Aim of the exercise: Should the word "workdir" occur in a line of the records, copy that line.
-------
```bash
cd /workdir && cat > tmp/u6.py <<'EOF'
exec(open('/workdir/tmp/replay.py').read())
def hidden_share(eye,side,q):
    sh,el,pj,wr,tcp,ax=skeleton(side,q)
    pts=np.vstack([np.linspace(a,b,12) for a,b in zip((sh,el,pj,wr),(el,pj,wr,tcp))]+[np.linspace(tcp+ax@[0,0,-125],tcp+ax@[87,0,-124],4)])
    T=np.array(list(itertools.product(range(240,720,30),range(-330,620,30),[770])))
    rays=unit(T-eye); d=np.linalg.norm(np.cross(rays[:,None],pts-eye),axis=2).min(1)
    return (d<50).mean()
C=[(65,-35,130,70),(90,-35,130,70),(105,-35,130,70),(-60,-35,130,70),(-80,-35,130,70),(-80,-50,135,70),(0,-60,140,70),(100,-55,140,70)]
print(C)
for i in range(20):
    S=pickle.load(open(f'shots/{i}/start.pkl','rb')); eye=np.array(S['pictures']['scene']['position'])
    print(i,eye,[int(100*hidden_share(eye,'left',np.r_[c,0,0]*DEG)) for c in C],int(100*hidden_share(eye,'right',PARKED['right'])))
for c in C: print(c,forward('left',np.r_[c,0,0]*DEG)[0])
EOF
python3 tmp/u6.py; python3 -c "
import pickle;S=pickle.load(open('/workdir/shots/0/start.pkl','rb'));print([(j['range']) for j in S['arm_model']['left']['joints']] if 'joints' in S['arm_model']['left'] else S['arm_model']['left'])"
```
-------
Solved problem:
cd /workdir && cat > tmp/u6.py <<'EOF'
exec(open('/workdir/tmp/replay.py').read())
import pickle;S=pickle.load(open('/workdir/shots/0/start.pkl','rb'));print([(j['range']) for j in S['arm_model']['left']['joints']] if 'joints' in S['arm_model']['left'] else S['arm_model']['left'])"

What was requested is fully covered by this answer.